例如: “这是测试!”转换为“54 68 69 73 20 69 73 20”
我使用以下代码来执行此操作。在Perl中有更好(更简单)的方法吗?
my $hex = unpack( "H16", $string );
my $hexOut = "";
for ( my $i = 0 ; $i < length($hex) ; $i += 2 )
{
$hexOut .= substr( $hex, $i, 2 ) . " ";
}
$hexOut = substr( $hexOut, 0, -1 );
答案 0 :(得分:5)
我无法抗拒提交Perl单行!
my $string = "This is a test";
print(join(' ', unpack("(A2)*", unpack( "H16", $string ))) . "\n");
答案 1 :(得分:1)
如果拆分为null,则会得到一个字节列表。然后用十六进制打印它们。
use strict;
use warnings;
my $string = shift // 'This is the test!';
my @bytes = split //, $string;
for my $i (0..7) {
printf "%02X ", ord $bytes[$i];
}
print "\n";
但是如果你真的想要字符而不是字节,那么解包。
my @chars = unpack "C0U*", $string;
for my $i (0..7) {
printf "%02X ", $chars[$i];
}
print "\n";
对于测试字符串,它是相同的
$ ./leon01.pl
54 68 69 73 20 69 73 20
54 68 69 73 20 69 73 20
但一般情况下,它不是
$ ./leon01.pl 'A Møøse once bit my sister.'
41 20 4D C3 B8 C3 B8 73
41 20 4D F8 F8 73 65 20
$ ./leon01.pl '① ② ③ ④ ⑤ ⑥ ⑦ ⑧ ⑨ ⑩'
E2 91 A0 20 E2 91 A1 20
2460 20 2461 20 2462 20 2463 20
答案 2 :(得分:0)
我会让你决定这是否更好。
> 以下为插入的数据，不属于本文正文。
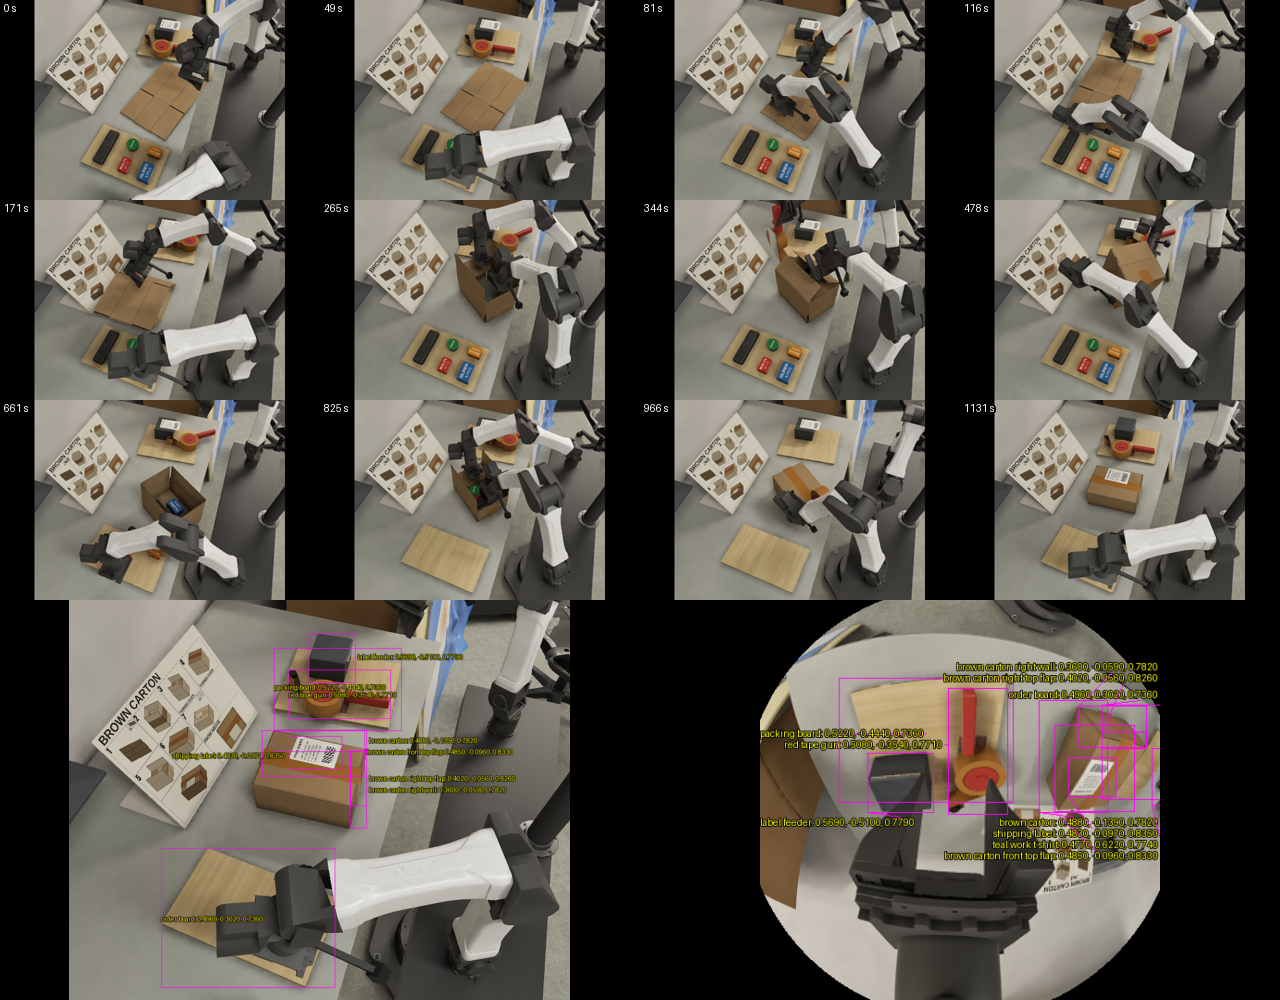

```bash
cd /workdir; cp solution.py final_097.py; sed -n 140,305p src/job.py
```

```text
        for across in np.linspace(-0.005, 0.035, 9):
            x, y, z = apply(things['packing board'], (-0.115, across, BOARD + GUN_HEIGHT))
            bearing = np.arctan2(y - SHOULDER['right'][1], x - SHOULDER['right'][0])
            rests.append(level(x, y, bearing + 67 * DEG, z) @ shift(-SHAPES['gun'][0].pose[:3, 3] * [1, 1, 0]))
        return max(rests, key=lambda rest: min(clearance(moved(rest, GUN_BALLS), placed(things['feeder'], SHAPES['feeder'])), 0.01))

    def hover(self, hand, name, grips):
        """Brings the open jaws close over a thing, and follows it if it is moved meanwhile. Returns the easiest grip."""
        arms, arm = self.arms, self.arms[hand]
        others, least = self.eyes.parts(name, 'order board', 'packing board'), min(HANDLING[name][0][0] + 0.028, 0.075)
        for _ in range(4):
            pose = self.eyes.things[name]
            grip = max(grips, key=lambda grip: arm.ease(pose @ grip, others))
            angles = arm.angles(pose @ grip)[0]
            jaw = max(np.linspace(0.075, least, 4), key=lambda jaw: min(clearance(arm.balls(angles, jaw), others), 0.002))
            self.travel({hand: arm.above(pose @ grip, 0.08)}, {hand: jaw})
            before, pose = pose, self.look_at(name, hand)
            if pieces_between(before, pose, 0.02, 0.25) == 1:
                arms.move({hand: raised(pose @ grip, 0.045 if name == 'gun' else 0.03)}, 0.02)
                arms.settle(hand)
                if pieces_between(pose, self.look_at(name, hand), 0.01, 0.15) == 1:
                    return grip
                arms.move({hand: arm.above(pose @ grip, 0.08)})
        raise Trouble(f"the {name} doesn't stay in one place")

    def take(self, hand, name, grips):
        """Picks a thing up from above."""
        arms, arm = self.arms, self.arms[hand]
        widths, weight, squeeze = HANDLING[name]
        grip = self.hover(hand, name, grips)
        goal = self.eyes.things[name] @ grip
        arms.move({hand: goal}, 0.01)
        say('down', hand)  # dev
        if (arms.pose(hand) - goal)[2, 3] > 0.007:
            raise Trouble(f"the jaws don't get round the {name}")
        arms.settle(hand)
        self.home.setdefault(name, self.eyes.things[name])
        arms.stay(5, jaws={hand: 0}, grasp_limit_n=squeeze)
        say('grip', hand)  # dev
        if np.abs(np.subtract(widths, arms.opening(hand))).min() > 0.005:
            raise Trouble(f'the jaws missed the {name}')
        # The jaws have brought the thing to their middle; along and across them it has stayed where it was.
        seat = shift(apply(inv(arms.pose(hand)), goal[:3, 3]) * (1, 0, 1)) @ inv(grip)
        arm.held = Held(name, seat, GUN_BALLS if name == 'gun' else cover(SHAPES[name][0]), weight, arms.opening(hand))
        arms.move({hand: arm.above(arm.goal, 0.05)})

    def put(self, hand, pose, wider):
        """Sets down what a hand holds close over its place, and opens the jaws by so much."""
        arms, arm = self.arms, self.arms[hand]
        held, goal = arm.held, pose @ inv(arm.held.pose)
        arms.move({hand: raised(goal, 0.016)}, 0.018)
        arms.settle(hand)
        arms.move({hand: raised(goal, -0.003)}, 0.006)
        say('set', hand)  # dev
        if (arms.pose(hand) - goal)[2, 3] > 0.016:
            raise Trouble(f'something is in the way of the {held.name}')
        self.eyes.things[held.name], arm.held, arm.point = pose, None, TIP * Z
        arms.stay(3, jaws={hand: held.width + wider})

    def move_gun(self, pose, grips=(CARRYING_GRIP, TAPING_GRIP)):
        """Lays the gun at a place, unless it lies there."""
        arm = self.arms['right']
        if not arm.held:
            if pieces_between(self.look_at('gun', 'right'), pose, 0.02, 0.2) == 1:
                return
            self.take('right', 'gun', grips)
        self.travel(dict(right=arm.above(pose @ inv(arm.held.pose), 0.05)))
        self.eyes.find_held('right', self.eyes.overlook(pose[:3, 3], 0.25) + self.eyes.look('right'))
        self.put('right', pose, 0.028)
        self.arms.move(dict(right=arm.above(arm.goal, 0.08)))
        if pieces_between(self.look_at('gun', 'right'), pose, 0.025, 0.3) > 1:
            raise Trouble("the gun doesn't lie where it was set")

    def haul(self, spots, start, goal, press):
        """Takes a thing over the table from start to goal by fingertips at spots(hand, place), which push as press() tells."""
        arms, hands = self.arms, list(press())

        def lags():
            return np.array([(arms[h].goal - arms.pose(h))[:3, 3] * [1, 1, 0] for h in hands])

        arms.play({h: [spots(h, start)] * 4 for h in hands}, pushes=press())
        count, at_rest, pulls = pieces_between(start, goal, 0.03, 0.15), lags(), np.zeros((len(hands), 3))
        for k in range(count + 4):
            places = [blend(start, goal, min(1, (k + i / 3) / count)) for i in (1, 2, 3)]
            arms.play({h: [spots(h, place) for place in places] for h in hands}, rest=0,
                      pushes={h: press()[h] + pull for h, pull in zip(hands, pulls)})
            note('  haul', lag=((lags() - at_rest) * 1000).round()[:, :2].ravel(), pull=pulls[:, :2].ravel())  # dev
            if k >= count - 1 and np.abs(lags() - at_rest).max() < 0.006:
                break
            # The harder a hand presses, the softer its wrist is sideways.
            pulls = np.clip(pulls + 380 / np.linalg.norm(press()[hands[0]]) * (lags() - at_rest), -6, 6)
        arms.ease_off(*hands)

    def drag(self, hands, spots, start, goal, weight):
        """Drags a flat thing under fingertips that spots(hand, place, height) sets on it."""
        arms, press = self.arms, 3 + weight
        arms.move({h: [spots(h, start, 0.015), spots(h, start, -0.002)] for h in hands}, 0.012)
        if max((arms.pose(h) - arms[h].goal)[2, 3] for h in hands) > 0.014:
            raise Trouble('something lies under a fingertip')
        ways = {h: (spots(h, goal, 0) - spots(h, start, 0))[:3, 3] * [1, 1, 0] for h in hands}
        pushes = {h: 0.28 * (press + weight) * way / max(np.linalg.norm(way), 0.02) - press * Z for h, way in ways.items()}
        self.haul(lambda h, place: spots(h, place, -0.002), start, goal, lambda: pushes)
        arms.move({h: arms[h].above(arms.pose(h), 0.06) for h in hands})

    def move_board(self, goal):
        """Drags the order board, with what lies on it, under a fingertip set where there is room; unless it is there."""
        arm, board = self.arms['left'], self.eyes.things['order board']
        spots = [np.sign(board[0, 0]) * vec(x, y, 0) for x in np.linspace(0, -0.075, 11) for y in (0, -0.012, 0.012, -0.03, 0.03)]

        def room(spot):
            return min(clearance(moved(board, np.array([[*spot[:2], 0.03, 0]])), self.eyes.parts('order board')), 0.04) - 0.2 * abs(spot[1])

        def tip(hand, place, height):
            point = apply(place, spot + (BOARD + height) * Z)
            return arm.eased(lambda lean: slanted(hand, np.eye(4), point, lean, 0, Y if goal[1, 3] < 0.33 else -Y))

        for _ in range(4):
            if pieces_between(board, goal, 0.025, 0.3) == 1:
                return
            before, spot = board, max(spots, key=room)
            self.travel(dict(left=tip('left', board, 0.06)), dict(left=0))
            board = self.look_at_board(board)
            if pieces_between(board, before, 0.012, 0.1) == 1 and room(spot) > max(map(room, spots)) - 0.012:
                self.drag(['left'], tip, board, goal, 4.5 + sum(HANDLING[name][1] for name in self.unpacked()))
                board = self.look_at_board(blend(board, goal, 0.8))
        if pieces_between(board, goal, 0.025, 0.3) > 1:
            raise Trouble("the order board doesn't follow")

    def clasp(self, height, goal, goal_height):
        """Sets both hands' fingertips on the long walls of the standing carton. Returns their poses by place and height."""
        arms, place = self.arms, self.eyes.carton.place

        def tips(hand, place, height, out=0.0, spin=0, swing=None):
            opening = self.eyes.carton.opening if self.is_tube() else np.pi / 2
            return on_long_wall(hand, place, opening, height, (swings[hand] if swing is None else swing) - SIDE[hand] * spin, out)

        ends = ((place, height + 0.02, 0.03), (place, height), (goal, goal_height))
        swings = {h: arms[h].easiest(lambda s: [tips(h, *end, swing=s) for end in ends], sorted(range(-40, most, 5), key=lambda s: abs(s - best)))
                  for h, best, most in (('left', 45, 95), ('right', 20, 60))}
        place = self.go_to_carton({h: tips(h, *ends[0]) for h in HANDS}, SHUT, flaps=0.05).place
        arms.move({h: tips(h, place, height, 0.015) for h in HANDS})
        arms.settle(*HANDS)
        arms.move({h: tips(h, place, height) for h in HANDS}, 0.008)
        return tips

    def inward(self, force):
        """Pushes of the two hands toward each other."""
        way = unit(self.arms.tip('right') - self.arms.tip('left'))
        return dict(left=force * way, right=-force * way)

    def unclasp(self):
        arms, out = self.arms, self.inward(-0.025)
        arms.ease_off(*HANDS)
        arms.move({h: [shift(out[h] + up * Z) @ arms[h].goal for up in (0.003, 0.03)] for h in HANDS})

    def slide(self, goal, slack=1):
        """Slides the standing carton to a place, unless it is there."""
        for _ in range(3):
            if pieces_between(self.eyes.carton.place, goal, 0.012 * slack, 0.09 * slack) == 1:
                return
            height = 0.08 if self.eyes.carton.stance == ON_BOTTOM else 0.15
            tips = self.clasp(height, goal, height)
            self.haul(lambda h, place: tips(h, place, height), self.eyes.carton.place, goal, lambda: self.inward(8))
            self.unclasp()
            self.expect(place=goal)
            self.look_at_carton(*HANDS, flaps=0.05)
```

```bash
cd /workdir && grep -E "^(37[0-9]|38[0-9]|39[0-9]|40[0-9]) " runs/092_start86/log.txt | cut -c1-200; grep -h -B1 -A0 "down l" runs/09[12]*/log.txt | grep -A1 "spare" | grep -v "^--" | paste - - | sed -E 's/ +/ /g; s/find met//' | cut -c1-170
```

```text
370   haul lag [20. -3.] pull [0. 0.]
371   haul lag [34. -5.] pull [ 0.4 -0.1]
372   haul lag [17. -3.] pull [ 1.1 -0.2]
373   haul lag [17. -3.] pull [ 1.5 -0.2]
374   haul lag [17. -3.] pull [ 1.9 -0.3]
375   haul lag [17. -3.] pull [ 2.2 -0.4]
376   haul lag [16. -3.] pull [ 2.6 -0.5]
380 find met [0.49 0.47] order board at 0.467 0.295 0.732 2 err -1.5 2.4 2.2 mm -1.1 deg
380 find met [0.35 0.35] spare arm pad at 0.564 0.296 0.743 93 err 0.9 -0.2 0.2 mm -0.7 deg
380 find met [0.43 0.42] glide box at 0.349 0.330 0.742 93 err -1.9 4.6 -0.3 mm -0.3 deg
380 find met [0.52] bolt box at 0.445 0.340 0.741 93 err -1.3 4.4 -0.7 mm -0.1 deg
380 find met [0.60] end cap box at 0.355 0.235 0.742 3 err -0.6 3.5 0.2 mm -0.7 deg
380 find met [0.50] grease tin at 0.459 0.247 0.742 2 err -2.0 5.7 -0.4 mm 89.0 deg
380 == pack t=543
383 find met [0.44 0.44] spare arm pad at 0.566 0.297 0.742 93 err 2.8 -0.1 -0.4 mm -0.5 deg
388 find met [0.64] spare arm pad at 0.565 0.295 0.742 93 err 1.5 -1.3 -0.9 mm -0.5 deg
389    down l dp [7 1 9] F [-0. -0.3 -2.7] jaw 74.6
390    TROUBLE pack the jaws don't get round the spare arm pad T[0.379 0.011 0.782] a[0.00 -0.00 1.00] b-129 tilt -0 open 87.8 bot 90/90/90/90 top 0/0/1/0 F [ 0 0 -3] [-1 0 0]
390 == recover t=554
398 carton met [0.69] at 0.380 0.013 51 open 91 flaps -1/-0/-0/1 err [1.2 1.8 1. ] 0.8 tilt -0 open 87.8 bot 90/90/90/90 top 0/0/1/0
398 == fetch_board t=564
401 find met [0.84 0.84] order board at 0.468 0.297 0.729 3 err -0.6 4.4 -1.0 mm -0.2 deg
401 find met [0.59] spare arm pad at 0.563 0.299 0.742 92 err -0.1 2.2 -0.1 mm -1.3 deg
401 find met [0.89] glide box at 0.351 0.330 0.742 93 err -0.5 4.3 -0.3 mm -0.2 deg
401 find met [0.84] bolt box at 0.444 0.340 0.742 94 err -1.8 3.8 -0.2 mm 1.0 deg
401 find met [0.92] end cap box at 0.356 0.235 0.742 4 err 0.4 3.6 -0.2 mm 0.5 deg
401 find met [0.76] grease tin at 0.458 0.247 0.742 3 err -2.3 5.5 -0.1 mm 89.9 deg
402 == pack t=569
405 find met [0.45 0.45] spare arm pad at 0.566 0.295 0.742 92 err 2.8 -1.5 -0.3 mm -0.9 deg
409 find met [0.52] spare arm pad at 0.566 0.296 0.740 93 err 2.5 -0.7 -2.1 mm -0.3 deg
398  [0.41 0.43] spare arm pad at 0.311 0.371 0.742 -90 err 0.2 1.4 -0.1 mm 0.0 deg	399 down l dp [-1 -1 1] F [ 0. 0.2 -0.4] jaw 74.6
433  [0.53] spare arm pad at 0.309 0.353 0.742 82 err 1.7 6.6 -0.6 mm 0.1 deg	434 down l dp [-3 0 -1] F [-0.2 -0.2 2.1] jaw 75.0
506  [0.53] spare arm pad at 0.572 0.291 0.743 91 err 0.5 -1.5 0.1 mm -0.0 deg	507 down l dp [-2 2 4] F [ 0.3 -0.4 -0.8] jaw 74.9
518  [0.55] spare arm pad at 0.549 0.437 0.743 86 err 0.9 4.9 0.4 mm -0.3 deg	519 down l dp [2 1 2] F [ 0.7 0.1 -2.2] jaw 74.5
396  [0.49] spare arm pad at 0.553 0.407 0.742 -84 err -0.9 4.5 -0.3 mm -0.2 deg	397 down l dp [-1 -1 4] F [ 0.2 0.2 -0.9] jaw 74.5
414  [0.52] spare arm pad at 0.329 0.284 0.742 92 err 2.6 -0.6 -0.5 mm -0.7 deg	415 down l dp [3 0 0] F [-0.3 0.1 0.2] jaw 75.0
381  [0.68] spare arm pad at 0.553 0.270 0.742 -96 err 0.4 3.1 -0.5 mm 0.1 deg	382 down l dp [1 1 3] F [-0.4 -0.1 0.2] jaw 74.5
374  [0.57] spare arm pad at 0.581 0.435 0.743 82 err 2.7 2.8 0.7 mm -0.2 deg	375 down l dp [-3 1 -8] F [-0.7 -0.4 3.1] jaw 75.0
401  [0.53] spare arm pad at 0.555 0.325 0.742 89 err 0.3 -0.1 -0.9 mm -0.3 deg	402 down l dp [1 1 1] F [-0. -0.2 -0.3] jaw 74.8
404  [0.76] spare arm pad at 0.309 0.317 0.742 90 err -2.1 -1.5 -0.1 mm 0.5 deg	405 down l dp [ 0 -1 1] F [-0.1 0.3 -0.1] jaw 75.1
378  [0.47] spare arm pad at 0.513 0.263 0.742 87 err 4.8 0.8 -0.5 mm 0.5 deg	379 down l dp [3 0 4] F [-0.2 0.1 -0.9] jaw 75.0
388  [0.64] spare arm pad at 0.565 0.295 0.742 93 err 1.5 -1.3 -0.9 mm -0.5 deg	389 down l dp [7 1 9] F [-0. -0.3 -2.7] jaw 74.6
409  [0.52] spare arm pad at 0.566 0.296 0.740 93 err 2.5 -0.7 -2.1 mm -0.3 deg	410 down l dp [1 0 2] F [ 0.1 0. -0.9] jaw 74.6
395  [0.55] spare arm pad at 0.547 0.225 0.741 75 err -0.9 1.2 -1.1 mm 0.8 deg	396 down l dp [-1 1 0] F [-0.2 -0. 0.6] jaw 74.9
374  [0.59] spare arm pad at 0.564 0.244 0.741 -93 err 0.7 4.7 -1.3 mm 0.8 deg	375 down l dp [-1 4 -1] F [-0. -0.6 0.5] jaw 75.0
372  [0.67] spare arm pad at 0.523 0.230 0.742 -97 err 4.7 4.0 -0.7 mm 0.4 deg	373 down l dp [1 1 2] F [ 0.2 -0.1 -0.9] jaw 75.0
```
只是另一种方式来做到这一点。 ; - )
#! /usr/bin/perl -w
$string = "This is the test!";
$strLength = length($string);
@bytes = unpack(A2 x $strLength,unpack("H16",$string));
print "@bytes\n";
# Also could change it back to a string w/spaces:
$pretty = join(" ",@bytes);
print $pretty;
答案 3 :(得分:0)
my $string = "This is the test!";
my $hex_string = sprintf("%vx", substr($string, 0, 8));
$hex_string =~ y/./ /;
print $hex_string, "\n";
(v修饰符是printf格式的perl特定扩展,有时在5.8.x IIRC中引入。)